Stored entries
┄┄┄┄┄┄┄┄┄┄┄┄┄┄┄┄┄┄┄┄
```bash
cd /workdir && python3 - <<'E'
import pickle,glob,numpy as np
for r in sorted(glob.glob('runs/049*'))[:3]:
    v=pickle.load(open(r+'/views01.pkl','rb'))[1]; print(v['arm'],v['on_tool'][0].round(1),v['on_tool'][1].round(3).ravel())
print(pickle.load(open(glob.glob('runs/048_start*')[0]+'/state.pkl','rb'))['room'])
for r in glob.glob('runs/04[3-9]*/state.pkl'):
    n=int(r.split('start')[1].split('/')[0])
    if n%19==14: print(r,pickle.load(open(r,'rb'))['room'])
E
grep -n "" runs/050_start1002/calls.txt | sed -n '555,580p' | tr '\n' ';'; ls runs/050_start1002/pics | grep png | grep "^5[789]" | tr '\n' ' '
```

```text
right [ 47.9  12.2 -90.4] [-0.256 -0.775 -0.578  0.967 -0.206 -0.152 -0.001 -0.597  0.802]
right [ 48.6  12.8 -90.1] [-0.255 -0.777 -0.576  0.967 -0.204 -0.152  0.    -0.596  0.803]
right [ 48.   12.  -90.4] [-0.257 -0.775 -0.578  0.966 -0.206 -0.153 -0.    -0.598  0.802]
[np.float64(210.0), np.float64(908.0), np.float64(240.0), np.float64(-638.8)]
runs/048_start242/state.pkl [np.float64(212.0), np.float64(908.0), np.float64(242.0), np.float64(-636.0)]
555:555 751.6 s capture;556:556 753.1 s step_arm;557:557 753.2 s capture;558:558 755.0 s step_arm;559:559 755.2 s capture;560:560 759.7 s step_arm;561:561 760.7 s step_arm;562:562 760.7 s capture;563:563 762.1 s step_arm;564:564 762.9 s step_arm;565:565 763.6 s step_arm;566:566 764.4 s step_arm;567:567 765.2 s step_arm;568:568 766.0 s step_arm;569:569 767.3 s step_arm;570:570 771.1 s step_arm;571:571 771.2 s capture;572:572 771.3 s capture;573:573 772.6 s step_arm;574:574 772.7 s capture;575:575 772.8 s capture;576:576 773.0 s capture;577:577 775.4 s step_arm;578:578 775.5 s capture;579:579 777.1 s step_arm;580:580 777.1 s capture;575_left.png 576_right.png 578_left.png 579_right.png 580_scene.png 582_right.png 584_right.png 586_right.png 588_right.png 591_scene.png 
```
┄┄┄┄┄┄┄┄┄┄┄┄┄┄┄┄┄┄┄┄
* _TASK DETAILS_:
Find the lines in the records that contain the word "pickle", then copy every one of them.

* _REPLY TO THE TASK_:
import pickle,glob,numpy as np
    v=pickle.load(open(r+'/views01.pkl','rb'))[1]; print(v['arm'],v['on_tool'][0].round(1),v['on_tool'][1].round(3).ravel())
print(pickle.load(open(glob.glob('runs/048_start*')[0]+'/state.pkl','rb'))['room'])
    if n%19==14: print(r,pickle.load(open(r,'rb'))['room'])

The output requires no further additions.